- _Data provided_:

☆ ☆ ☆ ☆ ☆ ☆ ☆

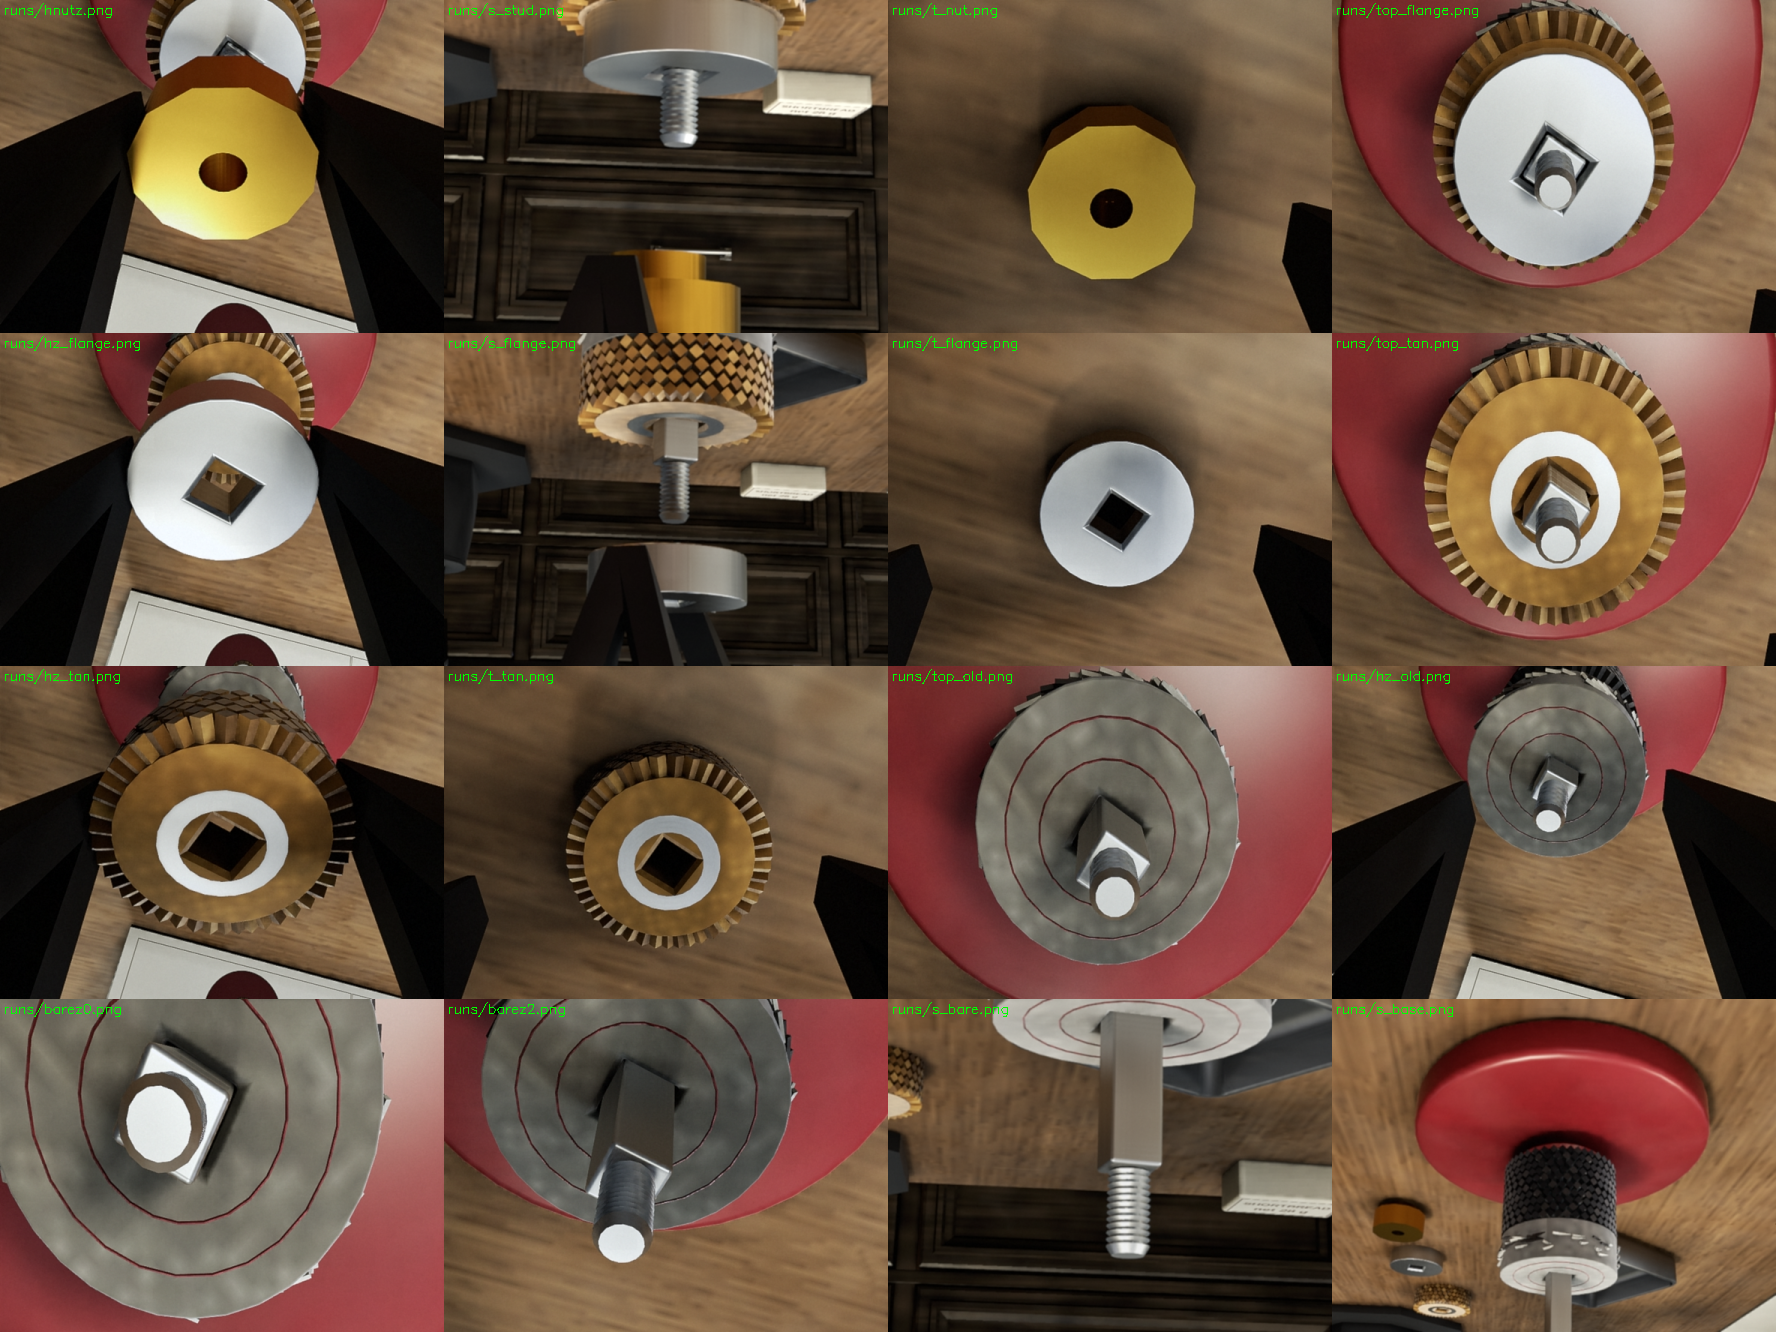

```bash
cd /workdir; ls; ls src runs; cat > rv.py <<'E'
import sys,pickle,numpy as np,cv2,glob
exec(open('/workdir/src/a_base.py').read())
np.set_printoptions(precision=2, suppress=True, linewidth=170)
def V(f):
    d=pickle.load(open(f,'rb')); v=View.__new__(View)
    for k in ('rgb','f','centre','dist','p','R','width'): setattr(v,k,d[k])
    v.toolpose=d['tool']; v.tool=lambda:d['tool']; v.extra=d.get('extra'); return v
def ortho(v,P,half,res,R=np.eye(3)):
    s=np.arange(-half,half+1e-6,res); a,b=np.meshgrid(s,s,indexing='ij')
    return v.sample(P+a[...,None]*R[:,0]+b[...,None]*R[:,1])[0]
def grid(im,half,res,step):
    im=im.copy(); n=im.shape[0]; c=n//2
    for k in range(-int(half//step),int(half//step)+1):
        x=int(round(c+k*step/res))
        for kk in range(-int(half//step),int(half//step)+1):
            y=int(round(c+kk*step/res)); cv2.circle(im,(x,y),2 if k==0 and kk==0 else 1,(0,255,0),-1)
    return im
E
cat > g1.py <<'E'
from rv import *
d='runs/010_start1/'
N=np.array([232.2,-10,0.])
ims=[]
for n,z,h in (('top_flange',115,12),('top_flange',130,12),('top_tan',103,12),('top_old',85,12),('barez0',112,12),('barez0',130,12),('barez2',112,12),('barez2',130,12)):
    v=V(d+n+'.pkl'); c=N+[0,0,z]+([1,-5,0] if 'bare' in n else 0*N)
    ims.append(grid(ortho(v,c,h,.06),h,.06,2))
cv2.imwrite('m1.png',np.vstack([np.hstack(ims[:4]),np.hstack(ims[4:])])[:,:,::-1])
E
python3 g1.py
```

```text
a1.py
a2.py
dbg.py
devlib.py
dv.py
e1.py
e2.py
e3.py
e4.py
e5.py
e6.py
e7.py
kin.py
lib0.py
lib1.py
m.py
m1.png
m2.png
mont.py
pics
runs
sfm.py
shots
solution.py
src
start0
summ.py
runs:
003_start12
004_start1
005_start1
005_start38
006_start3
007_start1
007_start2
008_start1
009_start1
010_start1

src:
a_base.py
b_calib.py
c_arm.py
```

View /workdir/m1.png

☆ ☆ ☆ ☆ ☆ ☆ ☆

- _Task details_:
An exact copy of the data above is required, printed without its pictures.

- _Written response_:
```bash
cd /workdir; ls; ls src runs; cat > rv.py <<'E'
import sys,pickle,numpy as np,cv2,glob
exec(open('/workdir/src/a_base.py').read())
np.set_printoptions(precision=2, suppress=True, linewidth=170)
def V(f):
    d=pickle.load(open(f,'rb')); v=View.__new__(View)
    for k in ('rgb','f','centre','dist','p','R','width'): setattr(v,k,d[k])
    v.toolpose=d['tool']; v.tool=lambda:d['tool']; v.extra=d.get('extra'); return v
def ortho(v,P,half,res,R=np.eye(3)):
    s=np.arange(-half,half+1e-6,res); a,b=np.meshgrid(s,s,indexing='ij')
    return v.sample(P+a[...,None]*R[:,0]+b[...,None]*R[:,1])[0]
def grid(im,half,res,step):
    im=im.copy(); n=im.shape[0]; c=n//2
    for k in range(-int(half//step),int(half//step)+1):
        x=int(round(c+k*step/res))
        for kk in range(-int(half//step),int(half//step)+1):
            y=int(round(c+kk*step/res)); cv2.circle(im,(x,y),2 if k==0 and kk==0 else 1,(0,255,0),-1)
    return im
E
cat > g1.py <<'E'
from rv import *
d='runs/010_start1/'
N=np.array([232.2,-10,0.])
ims=[]
for n,z,h in (('top_flange',115,12),('top_flange',130,12),('top_tan',103,12),('top_old',85,12),('barez0',112,12),('barez0',130,12),('barez2',112,12),('barez2',130,12)):
    v=V(d+n+'.pkl'); c=N+[0,0,z]+([1,-5,0] if 'bare' in n else 0*N)
    ims.append(grid(ortho(v,c,h,.06),h,.06,2))
cv2.imwrite('m1.png',np.vstack([np.hstack(ims[:4]),np.hstack(ims[4:])])[:,:,::-1])
E
python3 g1.py
```

```text
a1.py
a2.py
dbg.py
devlib.py
dv.py
e1.py
e2.py
e3.py
e4.py
e5.py
e6.py
e7.py
kin.py
lib0.py
lib1.py
m.py
m1.png
m2.png
mont.py
pics
runs
sfm.py
shots
solution.py
src
start0
summ.py
runs:
003_start12
004_start1
005_start1
005_start38
006_start3
007_start1
007_start2
008_start1
009_start1
010_start1

src:
a_base.py
b_calib.py
c_arm.py
```

View /workdir/m1.png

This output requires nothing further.